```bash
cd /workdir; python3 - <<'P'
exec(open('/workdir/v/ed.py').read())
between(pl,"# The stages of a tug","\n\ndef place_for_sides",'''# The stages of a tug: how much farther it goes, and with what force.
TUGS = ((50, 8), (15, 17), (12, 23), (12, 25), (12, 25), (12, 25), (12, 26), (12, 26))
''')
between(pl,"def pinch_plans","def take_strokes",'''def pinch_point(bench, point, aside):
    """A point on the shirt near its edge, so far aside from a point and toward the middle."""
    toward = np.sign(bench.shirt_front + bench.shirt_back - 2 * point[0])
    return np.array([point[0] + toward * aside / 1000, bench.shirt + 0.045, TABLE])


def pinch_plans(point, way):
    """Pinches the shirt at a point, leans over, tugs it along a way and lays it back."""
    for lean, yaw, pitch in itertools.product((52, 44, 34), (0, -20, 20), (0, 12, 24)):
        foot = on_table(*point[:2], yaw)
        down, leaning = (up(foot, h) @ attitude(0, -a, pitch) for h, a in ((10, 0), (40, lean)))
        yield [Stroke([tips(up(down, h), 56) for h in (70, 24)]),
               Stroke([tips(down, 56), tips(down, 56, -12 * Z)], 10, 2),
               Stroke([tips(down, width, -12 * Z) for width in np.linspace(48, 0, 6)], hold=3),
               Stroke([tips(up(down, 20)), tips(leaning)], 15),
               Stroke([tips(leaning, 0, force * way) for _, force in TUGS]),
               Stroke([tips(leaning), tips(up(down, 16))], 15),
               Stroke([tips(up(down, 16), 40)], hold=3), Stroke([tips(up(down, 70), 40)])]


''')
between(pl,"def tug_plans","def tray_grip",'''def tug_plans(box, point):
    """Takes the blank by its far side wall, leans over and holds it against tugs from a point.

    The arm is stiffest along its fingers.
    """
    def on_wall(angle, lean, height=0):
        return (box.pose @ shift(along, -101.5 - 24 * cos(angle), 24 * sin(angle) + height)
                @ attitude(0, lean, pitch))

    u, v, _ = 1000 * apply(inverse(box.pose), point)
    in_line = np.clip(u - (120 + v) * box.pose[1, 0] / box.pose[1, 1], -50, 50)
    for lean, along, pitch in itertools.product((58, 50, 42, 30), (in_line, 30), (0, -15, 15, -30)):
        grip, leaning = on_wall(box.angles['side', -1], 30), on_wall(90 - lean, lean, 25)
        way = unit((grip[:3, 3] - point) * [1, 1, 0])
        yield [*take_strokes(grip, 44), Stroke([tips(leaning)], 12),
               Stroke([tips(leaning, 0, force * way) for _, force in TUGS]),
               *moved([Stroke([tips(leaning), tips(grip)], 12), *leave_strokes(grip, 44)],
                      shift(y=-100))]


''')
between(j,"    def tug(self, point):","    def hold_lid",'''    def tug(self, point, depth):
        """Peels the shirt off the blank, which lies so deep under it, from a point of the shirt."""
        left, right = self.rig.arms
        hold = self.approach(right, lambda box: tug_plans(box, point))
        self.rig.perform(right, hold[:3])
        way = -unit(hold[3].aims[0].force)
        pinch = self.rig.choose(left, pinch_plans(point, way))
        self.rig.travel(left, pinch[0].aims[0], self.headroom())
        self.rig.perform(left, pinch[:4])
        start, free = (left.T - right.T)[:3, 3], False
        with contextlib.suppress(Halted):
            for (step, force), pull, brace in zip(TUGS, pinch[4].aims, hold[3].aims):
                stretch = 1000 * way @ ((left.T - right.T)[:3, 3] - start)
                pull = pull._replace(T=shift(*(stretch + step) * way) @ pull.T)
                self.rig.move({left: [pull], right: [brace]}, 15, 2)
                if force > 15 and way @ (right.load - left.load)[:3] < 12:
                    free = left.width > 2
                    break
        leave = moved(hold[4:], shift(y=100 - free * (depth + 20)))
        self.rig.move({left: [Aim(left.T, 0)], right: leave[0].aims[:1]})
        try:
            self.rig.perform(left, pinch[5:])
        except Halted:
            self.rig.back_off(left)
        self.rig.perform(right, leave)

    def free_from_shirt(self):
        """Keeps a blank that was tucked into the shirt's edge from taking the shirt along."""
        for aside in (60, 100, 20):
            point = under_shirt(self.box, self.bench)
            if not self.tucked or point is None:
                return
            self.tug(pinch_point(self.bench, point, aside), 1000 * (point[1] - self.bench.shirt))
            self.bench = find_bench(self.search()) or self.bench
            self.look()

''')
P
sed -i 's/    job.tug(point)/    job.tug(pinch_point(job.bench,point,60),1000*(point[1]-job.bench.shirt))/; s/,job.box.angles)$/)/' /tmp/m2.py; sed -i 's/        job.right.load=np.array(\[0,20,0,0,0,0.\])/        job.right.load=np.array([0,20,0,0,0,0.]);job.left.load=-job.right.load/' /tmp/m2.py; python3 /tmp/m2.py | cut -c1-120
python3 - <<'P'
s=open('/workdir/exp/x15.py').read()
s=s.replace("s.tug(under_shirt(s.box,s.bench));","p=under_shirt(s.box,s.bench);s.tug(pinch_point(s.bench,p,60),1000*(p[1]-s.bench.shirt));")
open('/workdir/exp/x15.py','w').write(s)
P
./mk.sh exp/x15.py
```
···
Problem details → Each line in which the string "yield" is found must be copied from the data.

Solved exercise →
        yield [Stroke([tips(up(down, h), 56) for h in (70, 24)]),
        yield [*take_strokes(grip, 44), Stroke([tips(leaning)], 12),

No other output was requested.